Начальника все время подмывало задать пацану один, самый важный вопрос. Но он понимал, что если пацан ответит на него утвердительно, то он, начальник, и сам долго не проживет. Этот вопрос может стать для него же, начальника, смертельным приговором.
И все же... И все же... И все же! Он был настолько любопытен, и этот пацан ему так нравился, что начальнику показалось, будто если он сейчас его об ЭТОМ спросит, пацан почувствует его симпатию к себе и оставит его в живых...
Начальник сидел на Микиных нарах, а Мика по-блатняцки пристроился на корточках, привалившись к противоположной стене камеры, и с наслаждением курил, аккуратно стряхивая пепел в ладошку.
– Ты, говорят, все время физкультурой занимаешься? – спросил начальник, не решаясь перейти к самому главному вопросу. – Стойки делаешь на руках, отжимаешься... Верно?
– Прогулок у подследственных нет – нужно форму поддерживать. Но вы же не об этом хотели меня спросить.
– М-да... Верно... Не для протокола, как говорится. Скажи мне, Миша... КАК ТЫ УБИЛ ШЕСТЬ ЧЕЛОВЕК?
Мика помолчал, глубоко затянулся, посмотрел прямо в глаза начальнику и поправил его:
– СЕМЬ. Был еще один гаденыш в Ленинграде до войны. В школе.
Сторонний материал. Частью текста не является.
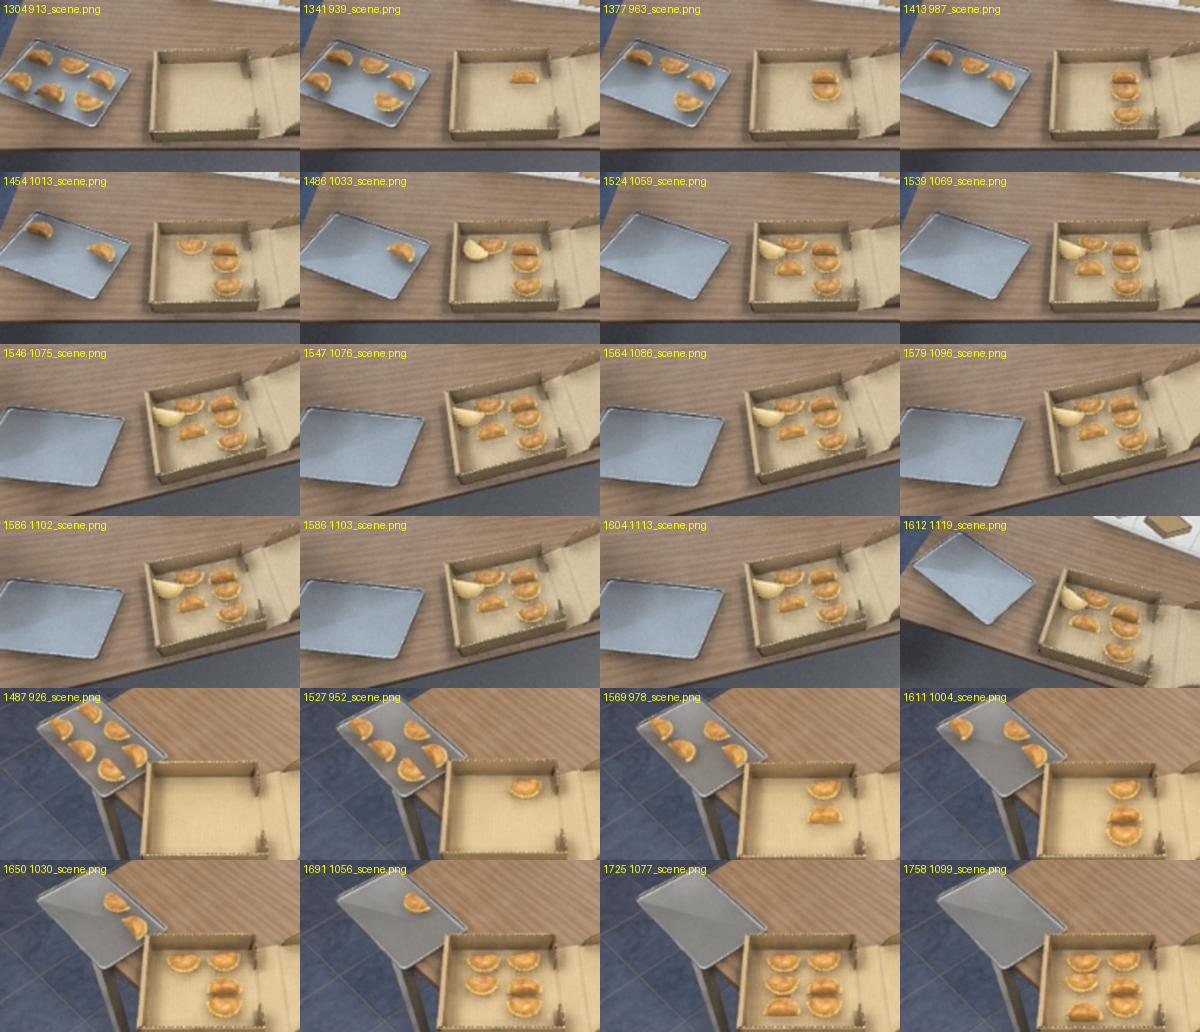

Начальник мгновенно вспотел. Он ждал всего, чего угодно, но только не такого откровенного признания... И все равно ведь не доказать. Не доказать никогда!
– Конечно, – улыбнулся ему Мика. – Не докажете. Никто не поверит.
Начальник охнул, перевел дух, еле выговорил:
– Что-то у нас с тобой, Михаил, какая-то ненаучная фантастика получается!.. Какой-то Жуль-Верн, понимаешь... Ты что, и мысли умеешь читать?!
– Нет, – сказал Мика. – Я просто представил себе, что вы можете подумать.
– А ты не боишься, что весь этот разговор наш сейчас записывается?.. Ну, сам знаешь как... Ты же в звукоцехе работал, да?
– Нет, не записывается, гражданин начальник. Я бы это почувствовал.
– Как?!
– Не знаю. Действительно не знаю. Просто почувствовал бы.
Как бы в подтверждение своей обостренной восприимчивости Мика неожиданно для себя увидел, что начальник уголовного розыска, которому десять лет тому назад бандиты отрубили кисть правой руки, излишне напряжен и пугается его, Микиных, откровений.
Вот Мика и решил снять с начальника это напряжение.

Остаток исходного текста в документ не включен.